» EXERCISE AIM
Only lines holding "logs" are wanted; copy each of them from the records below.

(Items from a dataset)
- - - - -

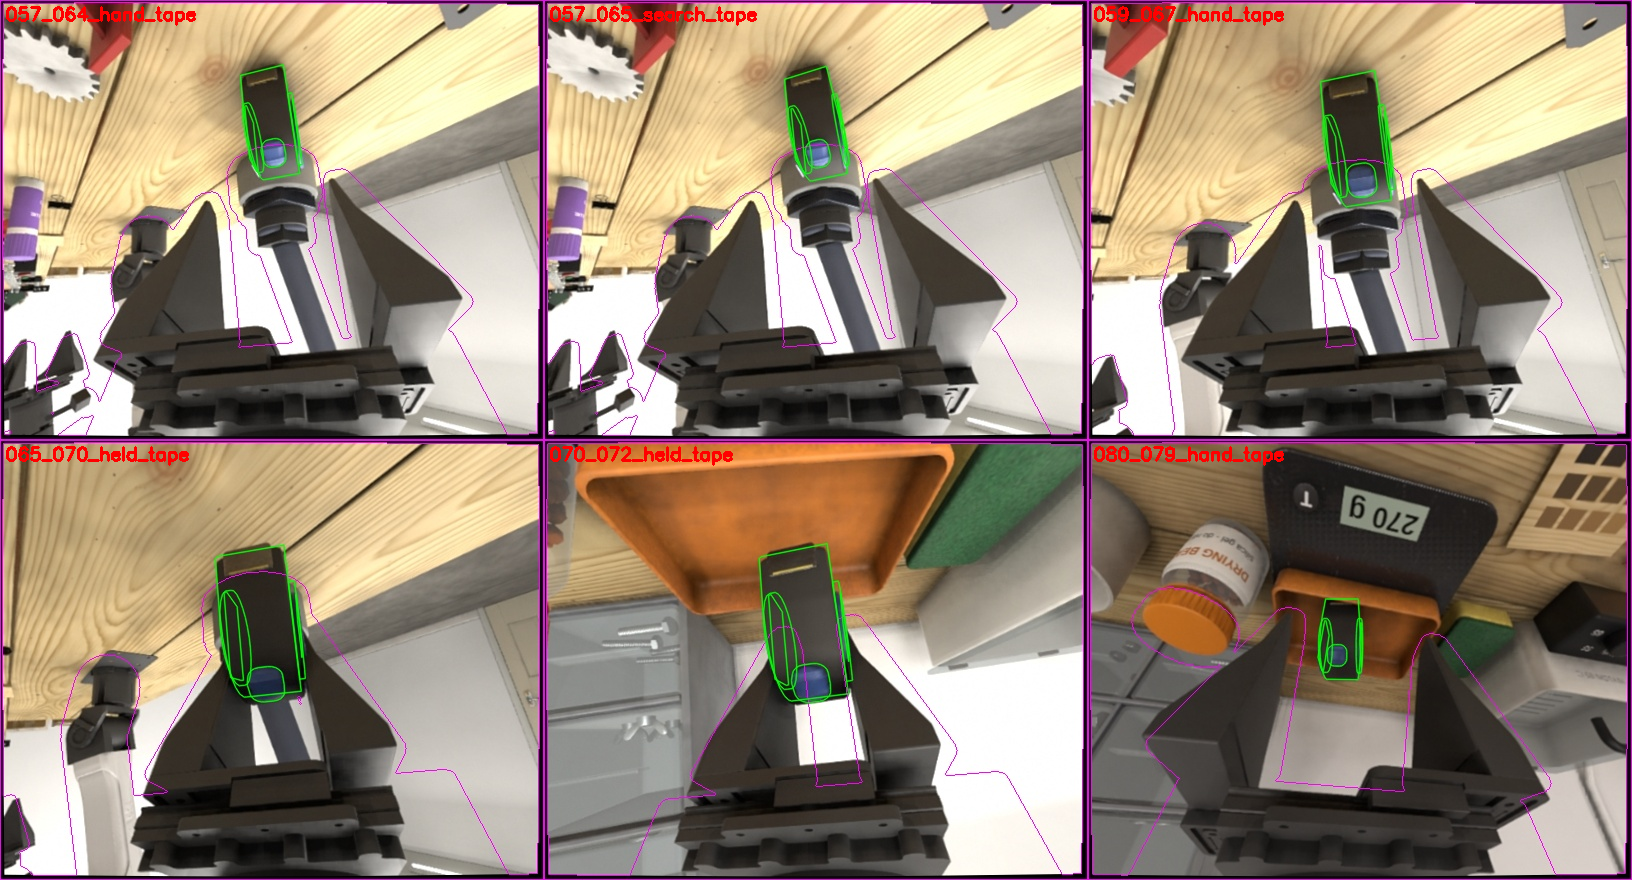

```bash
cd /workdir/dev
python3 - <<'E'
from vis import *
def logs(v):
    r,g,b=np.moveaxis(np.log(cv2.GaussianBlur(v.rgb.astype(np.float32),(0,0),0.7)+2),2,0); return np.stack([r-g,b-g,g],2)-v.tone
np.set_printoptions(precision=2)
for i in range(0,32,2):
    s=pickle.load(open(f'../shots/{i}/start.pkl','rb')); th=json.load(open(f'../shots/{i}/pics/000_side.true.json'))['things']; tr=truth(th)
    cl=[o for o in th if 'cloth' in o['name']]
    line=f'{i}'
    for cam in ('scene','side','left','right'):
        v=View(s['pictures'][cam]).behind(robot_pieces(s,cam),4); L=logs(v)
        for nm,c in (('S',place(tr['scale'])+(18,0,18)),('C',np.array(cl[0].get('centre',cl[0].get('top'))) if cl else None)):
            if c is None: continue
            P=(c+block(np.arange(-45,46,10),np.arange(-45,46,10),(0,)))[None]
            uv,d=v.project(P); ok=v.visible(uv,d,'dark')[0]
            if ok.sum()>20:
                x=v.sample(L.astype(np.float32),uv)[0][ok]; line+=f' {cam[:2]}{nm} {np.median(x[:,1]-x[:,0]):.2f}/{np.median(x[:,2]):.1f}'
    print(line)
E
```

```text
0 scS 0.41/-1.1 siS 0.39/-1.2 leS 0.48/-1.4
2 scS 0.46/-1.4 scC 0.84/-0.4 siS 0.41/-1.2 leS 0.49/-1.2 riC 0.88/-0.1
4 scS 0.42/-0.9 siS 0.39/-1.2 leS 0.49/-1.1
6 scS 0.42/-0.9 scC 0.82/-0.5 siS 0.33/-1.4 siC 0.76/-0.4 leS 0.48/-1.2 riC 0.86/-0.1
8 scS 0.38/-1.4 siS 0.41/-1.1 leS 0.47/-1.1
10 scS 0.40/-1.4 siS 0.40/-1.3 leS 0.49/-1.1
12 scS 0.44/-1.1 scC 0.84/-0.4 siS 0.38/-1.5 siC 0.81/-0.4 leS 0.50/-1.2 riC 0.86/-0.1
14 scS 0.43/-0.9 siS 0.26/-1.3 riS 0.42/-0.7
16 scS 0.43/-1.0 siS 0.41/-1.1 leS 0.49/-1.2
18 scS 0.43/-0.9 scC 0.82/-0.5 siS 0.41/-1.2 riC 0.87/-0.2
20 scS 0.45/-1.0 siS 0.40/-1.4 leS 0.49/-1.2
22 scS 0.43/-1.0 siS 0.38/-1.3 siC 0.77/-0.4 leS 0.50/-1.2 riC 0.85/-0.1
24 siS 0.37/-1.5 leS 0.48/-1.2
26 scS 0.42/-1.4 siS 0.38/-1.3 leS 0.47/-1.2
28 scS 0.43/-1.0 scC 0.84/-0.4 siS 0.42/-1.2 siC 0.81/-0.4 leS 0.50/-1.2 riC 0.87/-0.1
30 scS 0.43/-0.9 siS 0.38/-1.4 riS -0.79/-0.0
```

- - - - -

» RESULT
def logs(v):
        v=View(s['pictures'][cam]).behind(robot_pieces(s,cam),4); L=logs(v)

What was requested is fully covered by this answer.